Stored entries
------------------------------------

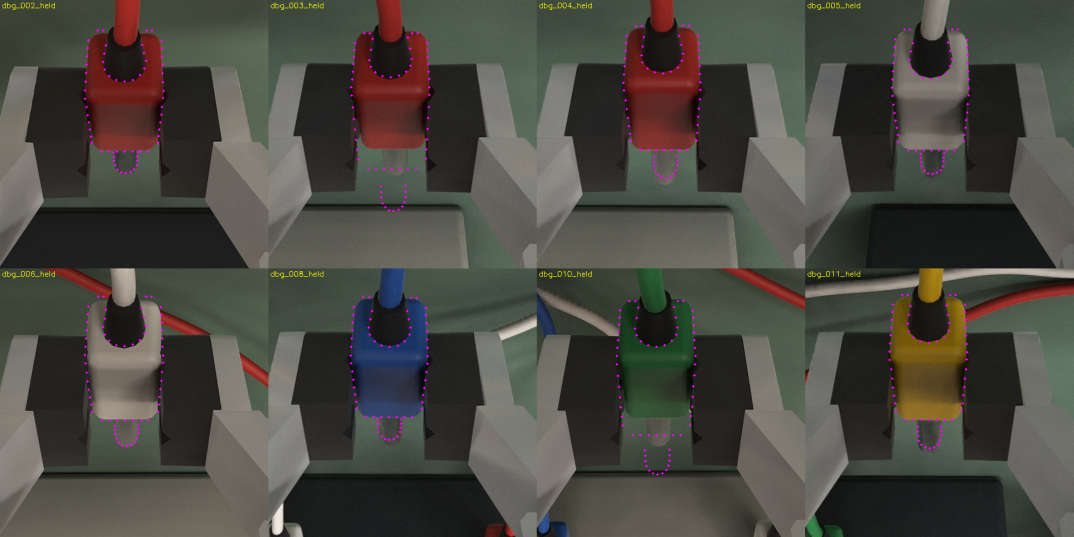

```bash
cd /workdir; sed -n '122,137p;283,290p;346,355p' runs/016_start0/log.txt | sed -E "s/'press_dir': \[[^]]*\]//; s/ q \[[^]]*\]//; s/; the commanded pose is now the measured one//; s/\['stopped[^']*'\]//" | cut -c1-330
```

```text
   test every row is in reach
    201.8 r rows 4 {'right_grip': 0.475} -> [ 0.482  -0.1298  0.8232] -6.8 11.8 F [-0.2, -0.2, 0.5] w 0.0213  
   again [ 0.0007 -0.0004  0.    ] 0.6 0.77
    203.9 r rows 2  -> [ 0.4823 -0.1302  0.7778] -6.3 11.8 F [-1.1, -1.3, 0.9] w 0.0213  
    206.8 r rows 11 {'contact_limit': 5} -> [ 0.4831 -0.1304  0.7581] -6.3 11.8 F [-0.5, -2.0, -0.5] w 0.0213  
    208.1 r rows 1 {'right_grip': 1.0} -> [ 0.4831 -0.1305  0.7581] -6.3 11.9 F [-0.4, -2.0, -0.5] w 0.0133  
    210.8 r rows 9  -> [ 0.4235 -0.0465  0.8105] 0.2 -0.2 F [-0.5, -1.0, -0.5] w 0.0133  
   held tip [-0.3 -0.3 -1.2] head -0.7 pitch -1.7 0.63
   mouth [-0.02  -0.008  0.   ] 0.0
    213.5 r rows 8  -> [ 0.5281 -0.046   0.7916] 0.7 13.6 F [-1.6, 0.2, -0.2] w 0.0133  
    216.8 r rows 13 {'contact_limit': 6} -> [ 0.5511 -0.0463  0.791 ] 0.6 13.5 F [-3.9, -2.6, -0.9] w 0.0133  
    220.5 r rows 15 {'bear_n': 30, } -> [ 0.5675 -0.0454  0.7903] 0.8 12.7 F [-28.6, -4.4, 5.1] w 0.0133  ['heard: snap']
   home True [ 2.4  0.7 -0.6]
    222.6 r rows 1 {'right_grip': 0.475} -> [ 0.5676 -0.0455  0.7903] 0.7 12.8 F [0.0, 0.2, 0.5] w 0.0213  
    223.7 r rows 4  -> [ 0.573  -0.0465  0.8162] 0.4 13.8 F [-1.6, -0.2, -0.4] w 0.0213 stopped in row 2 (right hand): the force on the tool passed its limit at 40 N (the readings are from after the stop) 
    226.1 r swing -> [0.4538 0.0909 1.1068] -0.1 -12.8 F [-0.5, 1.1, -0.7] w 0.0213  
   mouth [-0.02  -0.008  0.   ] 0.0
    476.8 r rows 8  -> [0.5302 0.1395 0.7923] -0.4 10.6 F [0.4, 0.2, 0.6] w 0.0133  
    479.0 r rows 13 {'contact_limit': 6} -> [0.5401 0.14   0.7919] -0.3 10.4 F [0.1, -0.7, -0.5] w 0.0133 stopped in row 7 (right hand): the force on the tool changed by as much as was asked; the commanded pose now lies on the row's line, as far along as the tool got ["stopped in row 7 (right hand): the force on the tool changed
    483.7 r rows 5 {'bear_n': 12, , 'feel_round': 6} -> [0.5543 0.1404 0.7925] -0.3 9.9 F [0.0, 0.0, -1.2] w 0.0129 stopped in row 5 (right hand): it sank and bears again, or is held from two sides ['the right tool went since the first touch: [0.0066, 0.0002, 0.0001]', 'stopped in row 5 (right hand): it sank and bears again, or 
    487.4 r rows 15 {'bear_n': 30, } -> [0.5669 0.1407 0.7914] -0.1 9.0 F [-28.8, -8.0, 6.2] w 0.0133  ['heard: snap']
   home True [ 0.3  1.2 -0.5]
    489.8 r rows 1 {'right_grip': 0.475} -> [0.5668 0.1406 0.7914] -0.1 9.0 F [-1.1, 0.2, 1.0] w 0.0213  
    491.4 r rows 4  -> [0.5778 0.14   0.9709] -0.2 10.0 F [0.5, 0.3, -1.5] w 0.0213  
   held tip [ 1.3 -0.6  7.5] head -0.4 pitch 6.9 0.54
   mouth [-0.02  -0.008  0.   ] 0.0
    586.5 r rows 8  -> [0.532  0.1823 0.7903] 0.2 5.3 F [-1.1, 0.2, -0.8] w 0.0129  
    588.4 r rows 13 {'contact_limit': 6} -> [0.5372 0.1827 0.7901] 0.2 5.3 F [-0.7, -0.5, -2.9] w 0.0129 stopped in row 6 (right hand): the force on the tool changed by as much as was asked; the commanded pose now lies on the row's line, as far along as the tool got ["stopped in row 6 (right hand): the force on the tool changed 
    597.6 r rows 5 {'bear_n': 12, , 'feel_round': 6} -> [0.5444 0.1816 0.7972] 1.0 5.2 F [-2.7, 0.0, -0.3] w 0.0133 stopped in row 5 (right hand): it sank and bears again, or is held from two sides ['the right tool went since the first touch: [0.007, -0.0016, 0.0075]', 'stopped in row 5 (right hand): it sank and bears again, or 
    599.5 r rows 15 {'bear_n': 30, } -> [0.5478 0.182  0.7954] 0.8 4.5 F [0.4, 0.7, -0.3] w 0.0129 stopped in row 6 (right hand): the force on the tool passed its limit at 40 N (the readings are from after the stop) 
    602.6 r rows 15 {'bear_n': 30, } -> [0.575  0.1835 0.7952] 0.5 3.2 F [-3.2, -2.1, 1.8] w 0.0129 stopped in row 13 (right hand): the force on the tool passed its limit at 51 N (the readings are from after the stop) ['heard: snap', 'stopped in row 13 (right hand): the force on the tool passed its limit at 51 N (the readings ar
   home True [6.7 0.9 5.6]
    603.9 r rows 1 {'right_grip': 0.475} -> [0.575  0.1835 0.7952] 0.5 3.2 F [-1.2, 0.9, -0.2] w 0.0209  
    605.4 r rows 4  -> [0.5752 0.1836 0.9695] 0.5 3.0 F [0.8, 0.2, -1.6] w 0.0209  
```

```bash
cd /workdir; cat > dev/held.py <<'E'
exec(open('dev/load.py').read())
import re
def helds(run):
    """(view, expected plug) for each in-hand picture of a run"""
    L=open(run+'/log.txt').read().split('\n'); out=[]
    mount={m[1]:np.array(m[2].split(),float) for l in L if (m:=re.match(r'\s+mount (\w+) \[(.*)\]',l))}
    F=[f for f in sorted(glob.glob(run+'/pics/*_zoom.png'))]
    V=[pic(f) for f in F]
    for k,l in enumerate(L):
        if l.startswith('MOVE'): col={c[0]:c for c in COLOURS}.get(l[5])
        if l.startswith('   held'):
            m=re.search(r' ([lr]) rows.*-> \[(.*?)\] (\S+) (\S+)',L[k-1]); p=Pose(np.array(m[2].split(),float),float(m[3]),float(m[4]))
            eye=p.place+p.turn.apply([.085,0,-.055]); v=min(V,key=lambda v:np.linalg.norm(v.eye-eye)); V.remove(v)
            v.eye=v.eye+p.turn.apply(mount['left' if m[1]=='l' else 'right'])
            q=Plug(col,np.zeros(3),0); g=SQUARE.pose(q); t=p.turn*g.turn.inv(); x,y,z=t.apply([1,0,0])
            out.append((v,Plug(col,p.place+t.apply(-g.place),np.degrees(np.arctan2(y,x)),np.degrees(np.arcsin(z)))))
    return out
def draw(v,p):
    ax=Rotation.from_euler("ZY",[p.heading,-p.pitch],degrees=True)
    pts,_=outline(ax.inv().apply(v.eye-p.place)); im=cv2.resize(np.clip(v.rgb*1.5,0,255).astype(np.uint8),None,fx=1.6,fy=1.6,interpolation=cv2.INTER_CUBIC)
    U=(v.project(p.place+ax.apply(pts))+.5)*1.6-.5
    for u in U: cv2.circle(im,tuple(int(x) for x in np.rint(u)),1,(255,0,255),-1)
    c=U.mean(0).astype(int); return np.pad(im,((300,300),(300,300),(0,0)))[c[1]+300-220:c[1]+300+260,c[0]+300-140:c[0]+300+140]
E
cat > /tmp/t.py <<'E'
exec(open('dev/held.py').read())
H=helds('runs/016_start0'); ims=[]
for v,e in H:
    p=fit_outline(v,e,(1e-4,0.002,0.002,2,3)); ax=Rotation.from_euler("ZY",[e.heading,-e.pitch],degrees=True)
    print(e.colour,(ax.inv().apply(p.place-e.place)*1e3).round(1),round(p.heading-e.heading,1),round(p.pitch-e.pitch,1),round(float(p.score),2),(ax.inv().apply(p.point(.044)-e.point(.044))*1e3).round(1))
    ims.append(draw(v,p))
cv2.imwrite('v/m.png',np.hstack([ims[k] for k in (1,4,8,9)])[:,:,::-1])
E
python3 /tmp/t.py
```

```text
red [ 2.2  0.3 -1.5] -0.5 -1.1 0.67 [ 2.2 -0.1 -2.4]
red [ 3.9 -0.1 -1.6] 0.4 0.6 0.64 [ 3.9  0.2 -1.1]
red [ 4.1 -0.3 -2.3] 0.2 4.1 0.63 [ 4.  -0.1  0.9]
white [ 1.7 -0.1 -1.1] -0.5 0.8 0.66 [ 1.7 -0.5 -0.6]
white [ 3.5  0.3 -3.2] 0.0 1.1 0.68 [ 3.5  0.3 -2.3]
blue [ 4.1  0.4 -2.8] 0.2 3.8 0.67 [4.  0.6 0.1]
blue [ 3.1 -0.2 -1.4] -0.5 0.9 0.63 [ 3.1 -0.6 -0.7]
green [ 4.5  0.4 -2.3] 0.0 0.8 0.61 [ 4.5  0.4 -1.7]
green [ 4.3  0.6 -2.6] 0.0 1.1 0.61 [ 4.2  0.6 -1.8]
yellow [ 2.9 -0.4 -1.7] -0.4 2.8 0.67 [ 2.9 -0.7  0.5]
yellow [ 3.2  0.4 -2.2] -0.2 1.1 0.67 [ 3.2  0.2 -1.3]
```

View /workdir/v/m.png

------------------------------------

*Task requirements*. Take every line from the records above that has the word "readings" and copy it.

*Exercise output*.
    223.7 r rows 4  -> [ 0.573  -0.0465  0.8162] 0.4 13.8 F [-1.6, -0.2, -0.4] w 0.0213 stopped in row 2 (right hand): the force on the tool passed its limit at 40 N (the readings are from after the stop) 
    599.5 r rows 15 {'bear_n': 30, } -> [0.5478 0.182  0.7954] 0.8 4.5 F [0.4, 0.7, -0.3] w 0.0129 stopped in row 6 (right hand): the force on the tool passed its limit at 40 N (the readings are from after the stop) 
    602.6 r rows 15 {'bear_n': 30, } -> [0.575  0.1835 0.7952] 0.5 3.2 F [-3.2, -2.1, 1.8] w 0.0129 stopped in row 13 (right hand): the force on the tool passed its limit at 51 N (the readings are from after the stop) ['heard: snap', 'stopped in row 13 (right hand): the force on the tool passed its limit at 51 N (the readings ar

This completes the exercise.